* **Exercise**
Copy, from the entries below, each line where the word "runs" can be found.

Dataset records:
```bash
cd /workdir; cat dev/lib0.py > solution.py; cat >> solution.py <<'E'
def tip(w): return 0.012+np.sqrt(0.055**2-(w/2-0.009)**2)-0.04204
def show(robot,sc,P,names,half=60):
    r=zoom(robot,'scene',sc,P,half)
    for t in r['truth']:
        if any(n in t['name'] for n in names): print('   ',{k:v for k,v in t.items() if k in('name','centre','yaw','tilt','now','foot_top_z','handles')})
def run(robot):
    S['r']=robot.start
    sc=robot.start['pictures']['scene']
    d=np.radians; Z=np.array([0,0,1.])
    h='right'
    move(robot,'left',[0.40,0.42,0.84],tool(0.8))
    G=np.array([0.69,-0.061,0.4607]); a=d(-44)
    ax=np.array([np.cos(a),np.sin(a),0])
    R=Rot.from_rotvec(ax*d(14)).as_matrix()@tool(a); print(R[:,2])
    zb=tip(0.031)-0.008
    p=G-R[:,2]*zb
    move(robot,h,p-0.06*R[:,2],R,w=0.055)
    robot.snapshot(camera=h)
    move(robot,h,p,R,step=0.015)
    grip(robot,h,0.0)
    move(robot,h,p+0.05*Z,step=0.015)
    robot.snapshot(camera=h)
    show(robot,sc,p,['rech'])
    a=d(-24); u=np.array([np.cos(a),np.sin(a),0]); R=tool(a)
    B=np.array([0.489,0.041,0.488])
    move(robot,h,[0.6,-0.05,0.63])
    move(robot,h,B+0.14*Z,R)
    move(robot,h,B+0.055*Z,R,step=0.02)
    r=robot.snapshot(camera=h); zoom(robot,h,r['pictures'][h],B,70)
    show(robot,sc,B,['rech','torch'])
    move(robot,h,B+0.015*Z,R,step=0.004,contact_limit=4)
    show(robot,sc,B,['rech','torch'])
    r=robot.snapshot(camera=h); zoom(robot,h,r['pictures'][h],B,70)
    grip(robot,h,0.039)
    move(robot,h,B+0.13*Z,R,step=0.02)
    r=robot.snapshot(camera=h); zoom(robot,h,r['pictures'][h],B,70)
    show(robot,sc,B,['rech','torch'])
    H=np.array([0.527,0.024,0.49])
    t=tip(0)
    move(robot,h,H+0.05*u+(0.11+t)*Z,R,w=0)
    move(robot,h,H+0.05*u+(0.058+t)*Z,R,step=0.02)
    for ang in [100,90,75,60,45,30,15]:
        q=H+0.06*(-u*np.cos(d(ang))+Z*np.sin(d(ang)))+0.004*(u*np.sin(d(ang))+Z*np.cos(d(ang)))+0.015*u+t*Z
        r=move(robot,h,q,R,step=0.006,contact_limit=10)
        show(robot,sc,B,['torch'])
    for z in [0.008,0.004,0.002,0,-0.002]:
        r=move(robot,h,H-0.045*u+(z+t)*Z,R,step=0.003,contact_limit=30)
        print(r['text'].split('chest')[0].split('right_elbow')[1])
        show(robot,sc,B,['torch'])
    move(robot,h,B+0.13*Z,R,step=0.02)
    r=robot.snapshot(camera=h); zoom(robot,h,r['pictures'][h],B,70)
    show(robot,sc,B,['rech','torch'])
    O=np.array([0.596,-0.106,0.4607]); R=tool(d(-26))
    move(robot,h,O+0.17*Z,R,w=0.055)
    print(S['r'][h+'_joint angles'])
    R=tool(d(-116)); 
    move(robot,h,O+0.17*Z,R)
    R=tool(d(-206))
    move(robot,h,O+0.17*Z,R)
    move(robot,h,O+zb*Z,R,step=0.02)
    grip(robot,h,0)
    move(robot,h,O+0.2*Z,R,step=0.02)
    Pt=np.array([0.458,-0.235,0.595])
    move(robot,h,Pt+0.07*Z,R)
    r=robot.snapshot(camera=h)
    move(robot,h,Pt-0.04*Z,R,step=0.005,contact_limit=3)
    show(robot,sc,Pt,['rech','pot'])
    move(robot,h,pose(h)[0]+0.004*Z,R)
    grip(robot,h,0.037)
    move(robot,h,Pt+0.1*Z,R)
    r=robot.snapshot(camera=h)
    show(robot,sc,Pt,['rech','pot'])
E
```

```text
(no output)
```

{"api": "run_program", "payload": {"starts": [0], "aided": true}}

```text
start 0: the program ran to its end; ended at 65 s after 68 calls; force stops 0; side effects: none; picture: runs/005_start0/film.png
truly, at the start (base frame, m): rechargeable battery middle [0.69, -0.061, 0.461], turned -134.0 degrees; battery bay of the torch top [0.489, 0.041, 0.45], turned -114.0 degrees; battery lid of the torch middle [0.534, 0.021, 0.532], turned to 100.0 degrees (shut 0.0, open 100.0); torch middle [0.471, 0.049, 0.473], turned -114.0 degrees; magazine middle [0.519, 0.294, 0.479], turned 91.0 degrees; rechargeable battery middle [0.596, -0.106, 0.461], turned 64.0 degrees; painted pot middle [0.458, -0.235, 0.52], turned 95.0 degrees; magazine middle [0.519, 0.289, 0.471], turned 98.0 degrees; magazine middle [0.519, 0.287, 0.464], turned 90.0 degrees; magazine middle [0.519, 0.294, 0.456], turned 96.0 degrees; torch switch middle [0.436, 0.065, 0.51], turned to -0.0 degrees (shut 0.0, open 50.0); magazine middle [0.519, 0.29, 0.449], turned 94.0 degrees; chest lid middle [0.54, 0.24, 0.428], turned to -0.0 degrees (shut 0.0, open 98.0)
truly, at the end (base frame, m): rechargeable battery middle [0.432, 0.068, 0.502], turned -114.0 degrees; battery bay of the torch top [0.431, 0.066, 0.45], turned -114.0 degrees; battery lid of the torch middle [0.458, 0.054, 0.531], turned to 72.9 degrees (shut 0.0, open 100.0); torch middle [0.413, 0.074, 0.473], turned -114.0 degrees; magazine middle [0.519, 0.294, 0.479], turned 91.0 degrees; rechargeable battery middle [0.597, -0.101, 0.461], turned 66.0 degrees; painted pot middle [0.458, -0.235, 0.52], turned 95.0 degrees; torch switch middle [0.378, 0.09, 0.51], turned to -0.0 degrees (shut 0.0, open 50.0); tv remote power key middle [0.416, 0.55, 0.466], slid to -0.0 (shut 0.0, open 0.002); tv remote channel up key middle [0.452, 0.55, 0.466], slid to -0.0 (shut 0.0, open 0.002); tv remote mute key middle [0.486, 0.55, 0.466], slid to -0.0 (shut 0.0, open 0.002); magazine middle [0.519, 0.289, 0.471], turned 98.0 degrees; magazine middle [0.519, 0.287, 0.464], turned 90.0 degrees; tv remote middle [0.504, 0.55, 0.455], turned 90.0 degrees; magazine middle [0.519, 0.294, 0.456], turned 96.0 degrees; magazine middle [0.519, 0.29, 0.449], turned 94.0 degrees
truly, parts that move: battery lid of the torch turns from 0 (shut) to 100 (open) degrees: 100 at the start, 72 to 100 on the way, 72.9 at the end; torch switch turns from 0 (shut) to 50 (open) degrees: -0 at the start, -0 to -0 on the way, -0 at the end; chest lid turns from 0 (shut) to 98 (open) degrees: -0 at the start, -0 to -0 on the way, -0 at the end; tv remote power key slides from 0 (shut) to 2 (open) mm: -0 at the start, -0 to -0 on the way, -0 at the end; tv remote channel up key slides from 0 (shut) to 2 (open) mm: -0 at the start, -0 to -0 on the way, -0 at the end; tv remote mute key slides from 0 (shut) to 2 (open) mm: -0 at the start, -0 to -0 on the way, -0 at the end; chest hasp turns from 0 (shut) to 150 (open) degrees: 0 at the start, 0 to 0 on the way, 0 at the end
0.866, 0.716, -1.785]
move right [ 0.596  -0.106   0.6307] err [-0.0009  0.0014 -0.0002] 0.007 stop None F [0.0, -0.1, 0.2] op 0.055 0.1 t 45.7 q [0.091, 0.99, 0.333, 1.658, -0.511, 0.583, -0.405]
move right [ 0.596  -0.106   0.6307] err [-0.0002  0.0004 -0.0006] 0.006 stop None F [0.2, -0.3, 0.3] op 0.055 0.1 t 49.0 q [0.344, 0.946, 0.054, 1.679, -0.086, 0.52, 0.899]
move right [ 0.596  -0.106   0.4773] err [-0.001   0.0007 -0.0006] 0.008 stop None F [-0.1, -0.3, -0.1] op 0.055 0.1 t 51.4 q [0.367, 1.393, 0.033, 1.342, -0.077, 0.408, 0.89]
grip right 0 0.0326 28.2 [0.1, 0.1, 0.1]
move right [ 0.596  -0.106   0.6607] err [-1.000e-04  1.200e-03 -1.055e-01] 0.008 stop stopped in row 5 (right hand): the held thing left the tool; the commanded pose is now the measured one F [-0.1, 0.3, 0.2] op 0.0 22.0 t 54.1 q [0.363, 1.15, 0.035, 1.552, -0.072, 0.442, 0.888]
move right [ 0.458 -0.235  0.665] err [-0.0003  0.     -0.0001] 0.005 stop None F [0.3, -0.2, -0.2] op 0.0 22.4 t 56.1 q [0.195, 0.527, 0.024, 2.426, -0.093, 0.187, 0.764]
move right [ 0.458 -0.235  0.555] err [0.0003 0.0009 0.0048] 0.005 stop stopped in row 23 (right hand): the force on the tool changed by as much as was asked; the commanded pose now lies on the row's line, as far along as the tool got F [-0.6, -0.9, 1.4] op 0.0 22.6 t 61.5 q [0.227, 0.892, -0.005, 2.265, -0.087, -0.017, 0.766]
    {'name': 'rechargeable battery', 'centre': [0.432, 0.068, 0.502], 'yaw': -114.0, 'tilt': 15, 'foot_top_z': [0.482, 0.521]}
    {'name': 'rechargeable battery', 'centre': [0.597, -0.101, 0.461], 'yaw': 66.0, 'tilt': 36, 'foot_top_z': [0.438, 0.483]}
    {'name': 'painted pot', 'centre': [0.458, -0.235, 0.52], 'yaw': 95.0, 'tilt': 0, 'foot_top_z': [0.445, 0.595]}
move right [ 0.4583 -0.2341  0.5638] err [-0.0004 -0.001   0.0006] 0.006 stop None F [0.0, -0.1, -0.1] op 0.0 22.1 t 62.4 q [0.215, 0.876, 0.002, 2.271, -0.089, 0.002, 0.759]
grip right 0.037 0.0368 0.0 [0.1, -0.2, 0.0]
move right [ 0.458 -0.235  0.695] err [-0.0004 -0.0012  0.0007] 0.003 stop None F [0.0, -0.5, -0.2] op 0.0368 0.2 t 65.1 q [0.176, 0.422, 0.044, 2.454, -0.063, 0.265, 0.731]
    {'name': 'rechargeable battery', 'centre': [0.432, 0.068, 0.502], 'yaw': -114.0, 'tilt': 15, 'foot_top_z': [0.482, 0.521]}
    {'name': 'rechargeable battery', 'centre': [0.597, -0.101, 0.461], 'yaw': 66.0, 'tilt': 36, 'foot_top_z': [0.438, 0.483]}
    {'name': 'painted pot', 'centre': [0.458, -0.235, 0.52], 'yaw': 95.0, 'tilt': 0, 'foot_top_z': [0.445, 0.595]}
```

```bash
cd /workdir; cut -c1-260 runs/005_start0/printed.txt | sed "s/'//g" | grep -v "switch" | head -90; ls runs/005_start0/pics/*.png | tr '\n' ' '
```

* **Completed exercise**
start 0: the program ran to its end; ended at 65 s after 68 calls; force stops 0; side effects: none; picture: runs/005_start0/film.png
cd /workdir; cut -c1-260 runs/005_start0/printed.txt | sed "s/'//g" | grep -v "switch" | head -90; ls runs/005_start0/pics/*.png | tr '\n' ' '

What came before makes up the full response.